Aku seharusnya tidak mengatakannya.
Aku sudah mulai takut dengan tuntutan macam apa yang akan Dia buat.
Seperti yang diduga, tuntutan yang diutarakan Author membuatku tercengang.
[Lalu… bolehkah aku menulis adegan fan service?]
"Apa? Tapi kita sepakat untuk tidak melakukan itu!"

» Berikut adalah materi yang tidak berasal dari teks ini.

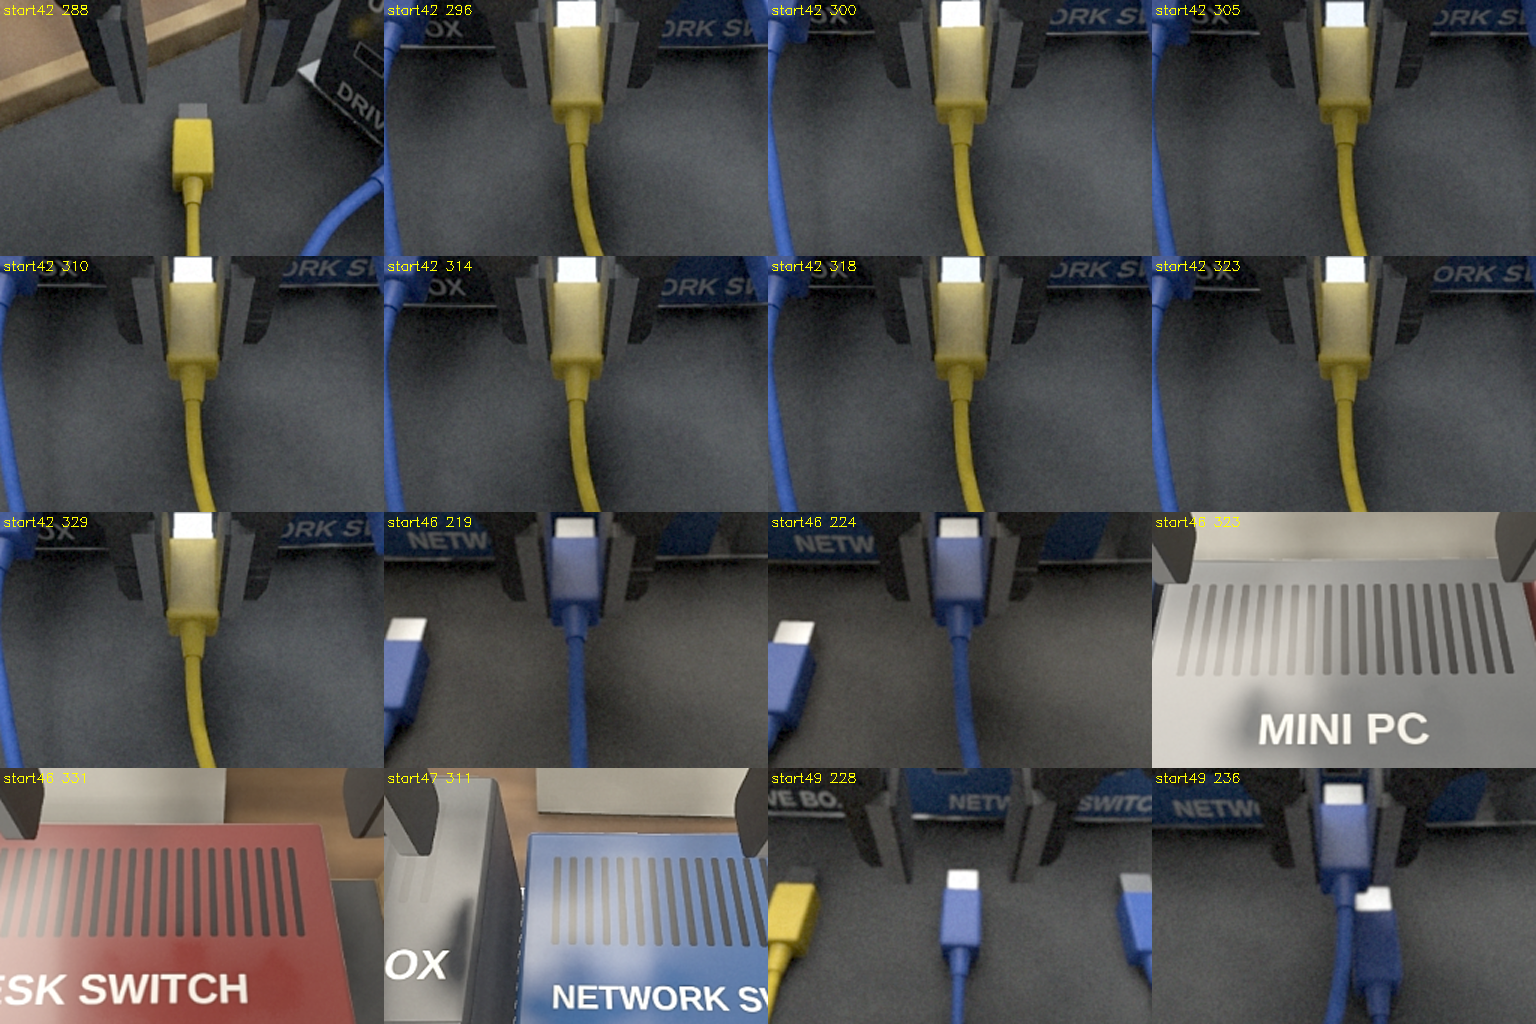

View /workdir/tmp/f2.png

[Tapi…! Kamu bilang kamu akan mengabulkan satu permintaanku!]
Ah.
…Aku memang seharusnya tidak mengatakan itu.
"Tapi aku seorang pria, loh?"
[Kamu sekarang seorang gadis! Dan kamu sudah mengatakan semuanya! Karena kamu seorang pria, kamu tidak akan menarik kembali kata-katamu, kan?! Kamu bilang kamu akan mengabulkan satu permintaanku! Aku sudah memutuskan untuk melakukan adegan fan service ini!]
Tidak, belum terlambat.
Sekalipun itu adegan fan service, aku tidak harus ikut serta.
Aku hanya bisa mengintip Amelia dan Siwoo yang berpelukan…
[Akademi juga akan memiliki kelas renang, kan? Tidak akan aneh, hehe.]
Orang bilang mengatakan kalau kau harus selalu berhati-hati dengan kata-katamu.
Aku sangat menyadari bahwa nasihat yang selama ini aku anggap remeh,
Melalui bencana yang kudatangkan pada diriku sendiri.
Mulut memang akar segala kejahatan.
"Ini pesanan pertamamu, Lyla."
"…"
Meneguk.
Lyla menelan ludah dengan gugup.
Dengan tubuh yang benar-benar tegang dan kaku, dia mengamati dengan saksama perintah macam apa yang akan datang.
…Pembunuhan?
Atau mungkin terorisme?
Bahkan bisa jadi itu perampokan.
Atau kalau tidak, mungkin dia hanya diperlakukan sebagai barang sekali pakai…!
"Jenis pakaian renang apa yang paling cocok dikenakan untuk kelas renang di akademi?"
"…Hah?"
Tanpa menyadarinya, Lyla bertanya balik.
Dia segera menutup mulutnya, takut akan hukuman apa yang mungkin diterimanya karena menentang gadis bermata sipit di depannya itu.
Untungnya, hal itu tampaknya tidak terlalu mengganggunya.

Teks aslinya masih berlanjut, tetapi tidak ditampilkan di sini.